The last two tasks are to wipe up spills when they happen, which I did already, so no biggie. Lastly, sweep the kitchen floor each night. Eek. I never do this. It’s kind of a nightmare with all the dog fur, so it’s actually easier to quickly vacuum. At our last house, I had a little electric broom I used to use in the kitchen all the time and I loved it. It broke years ago. I’m thinking of getting another if it means I’ll be more likely to do this. Having a dirty floor makes the whole kitchen look awful.

Now let’s look at Martha’s weekly plan. I’ve admitted I have help cleaning the house, but so does Martha! Most of the things on Martha’s list are things that get done weekly here, but there are a few that are new, so I’ll talk about those.

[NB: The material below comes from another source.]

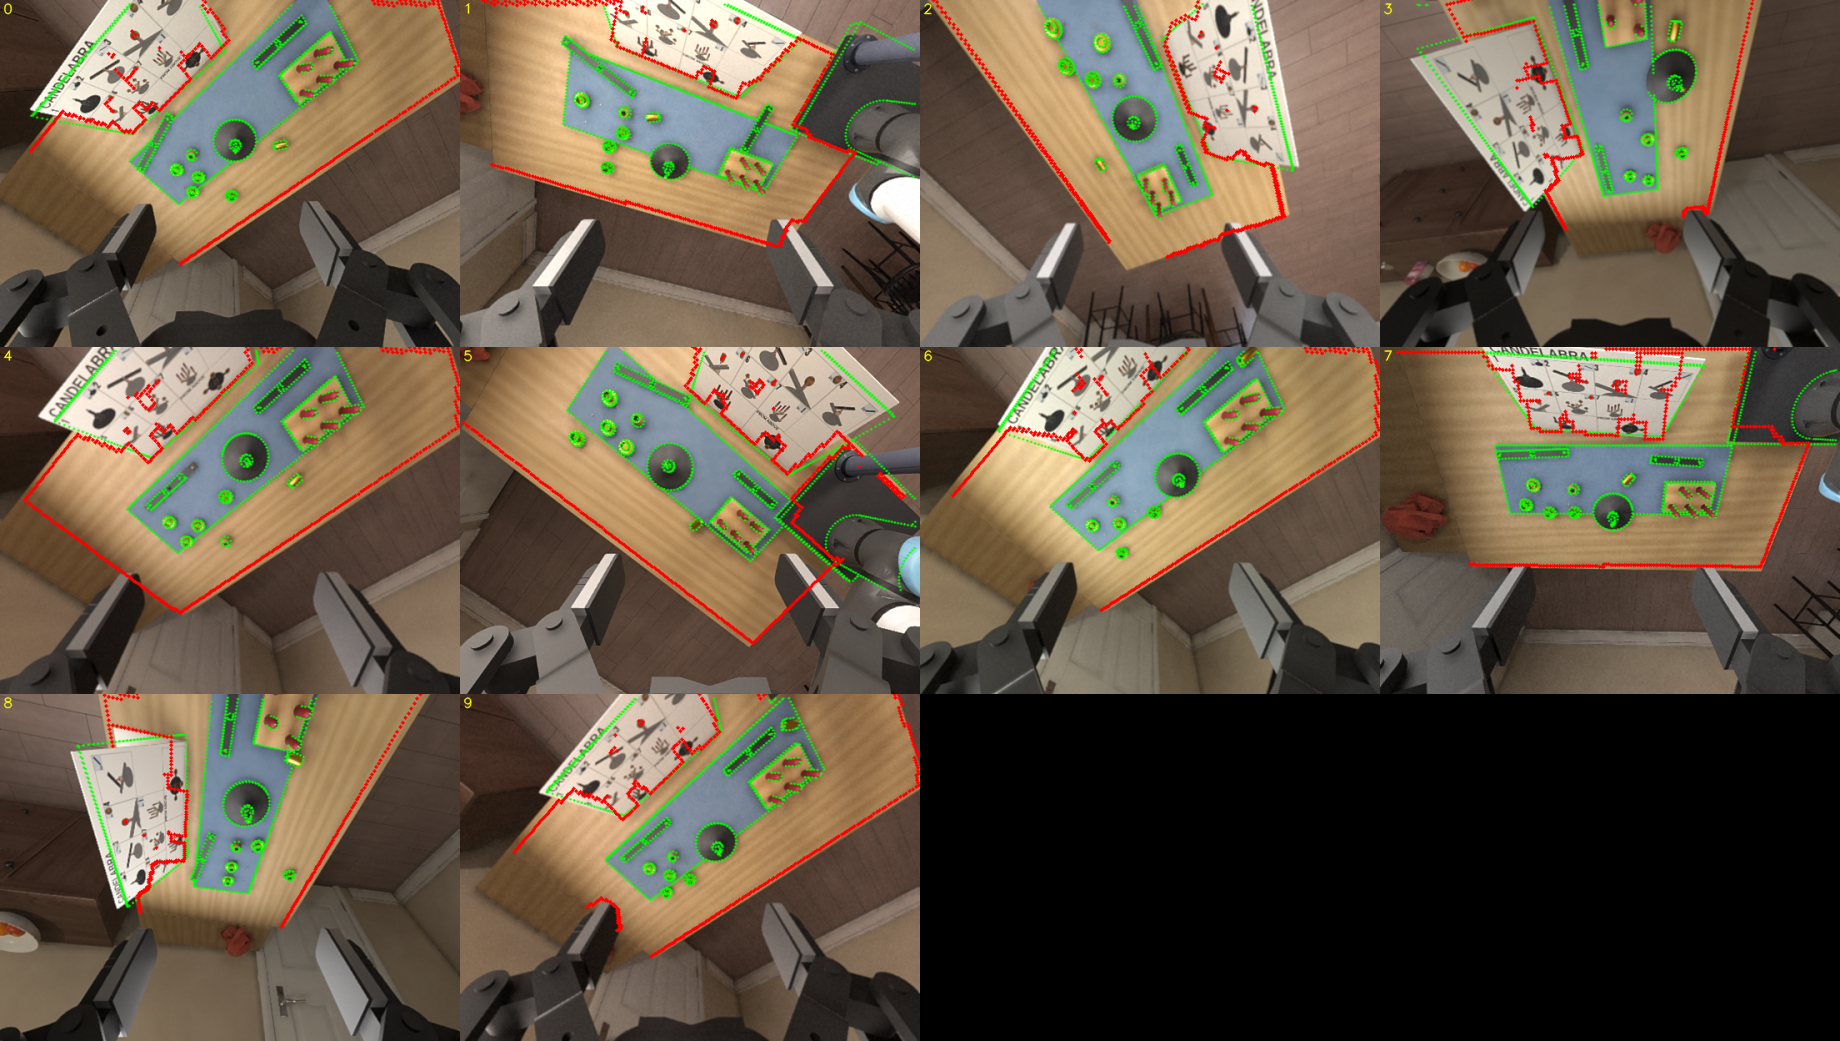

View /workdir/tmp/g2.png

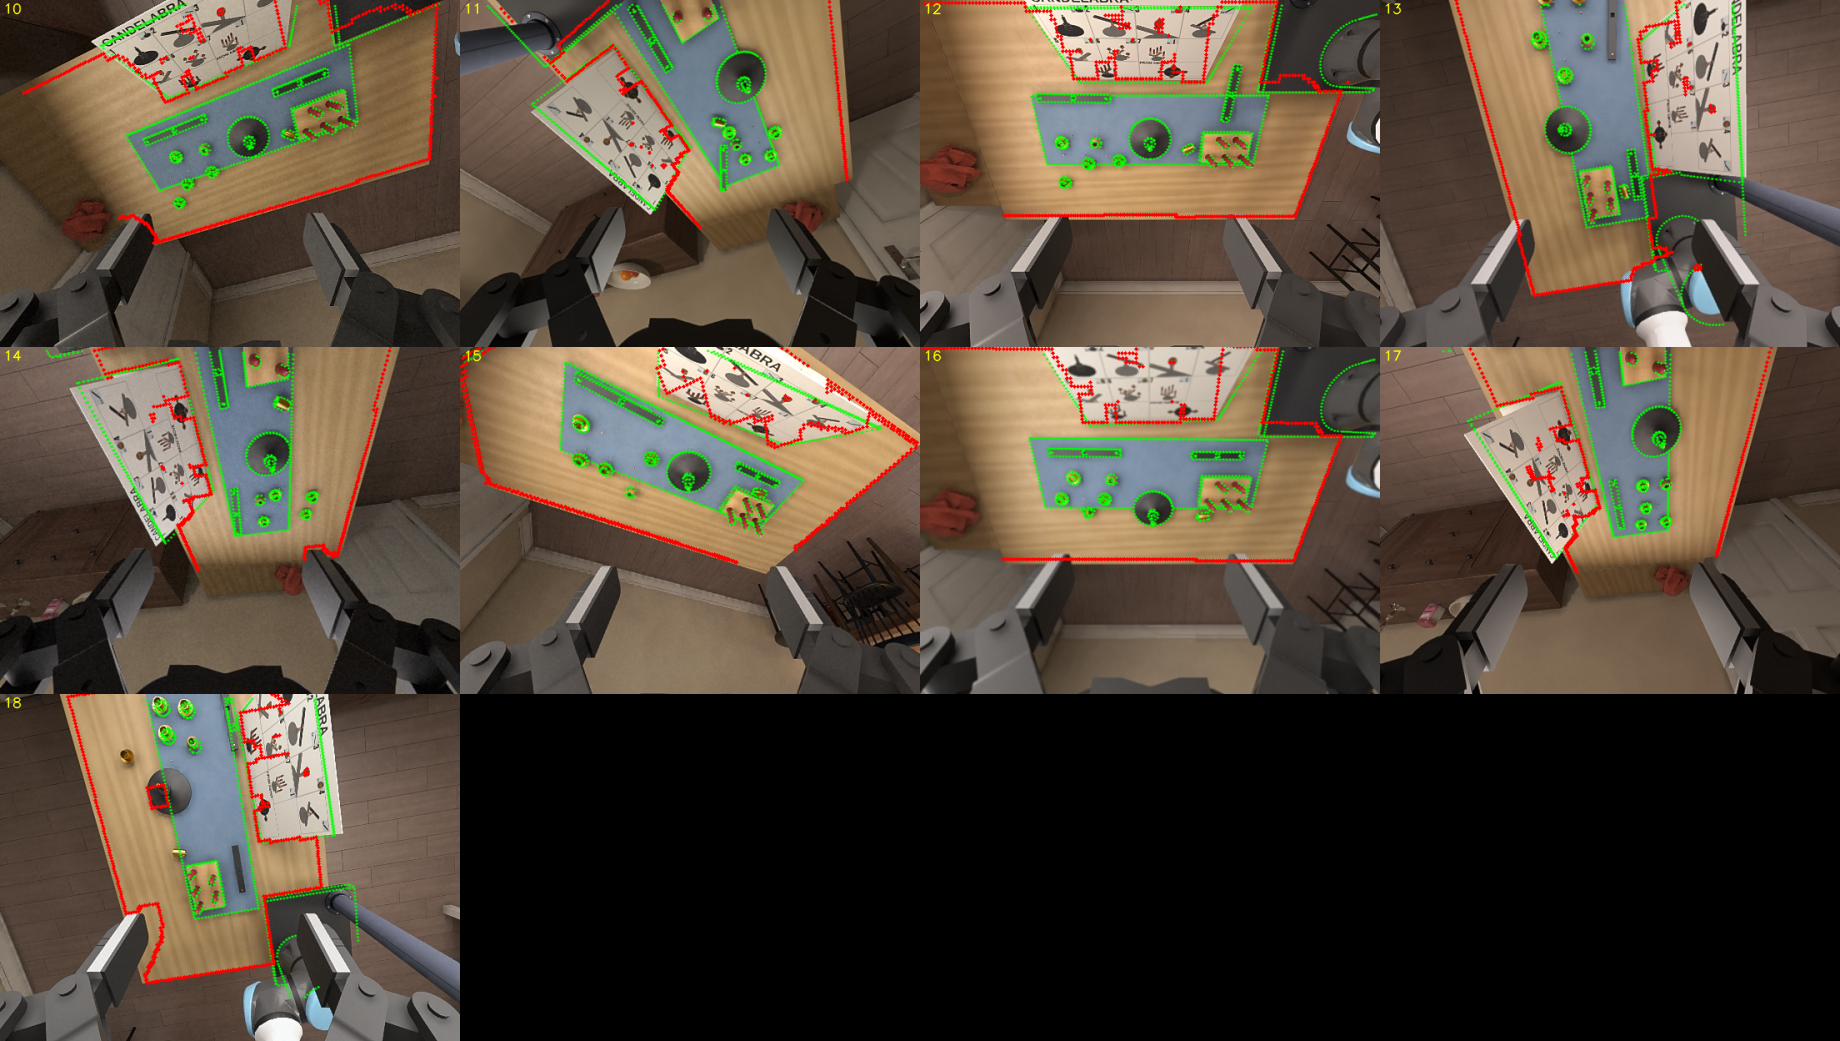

Martha says to pour boiling water down the drains in the kitchen. I did this but am not sure what impact it had. I generally dump out boiling water from cooking pots into the sink, so this felt redundant to me.

Also in the kitchen, Martha says to wipe inside and outside of trash and recycling bins. Eek. This was gross and it needed to be done. I’m not sure I would do it every week, but it definitely needs to get into the rotation.

In the living room, Martha says to vacuum the upholstery weekly. I did it, but I don’t think I would do it every week.  It does need to be done more frequently, so I’ll thank Martha for the reminder  – and Dude Martha was happy to scarf up all the coins I came across.  It’s just gross to find food in the couch though.

In the library (which is in my office) Martha says to dust the tops and spines of books. Egad, I’ve never done this. It wasn’t as dirty as I expected, but it definitely needs to be dusted more than once a millenium.

Martha says to dust banisters and lights in the hallways. I think these are dusted occasionally here, but definitely not every week. I cleaned them and they weren’t too awfully dirty.

In the bathroom Martha says to clean the trash bins – again, something that needs to be done more often around here, so that was a good tip.

Lastly, she has a category called “throughout” in which she says to vacuum vents. We don’t have vents since we have forced water heat, but this was a good reminder to take the covers off the baseboard radiators and vacuum out the little spines in there. These were filled with dog fur, so this was a really good tip.

All in all, I found Martha’s lists to be useful and thorough. I might not do the tasks with the frequency she suggests, but they are handy reminders to have.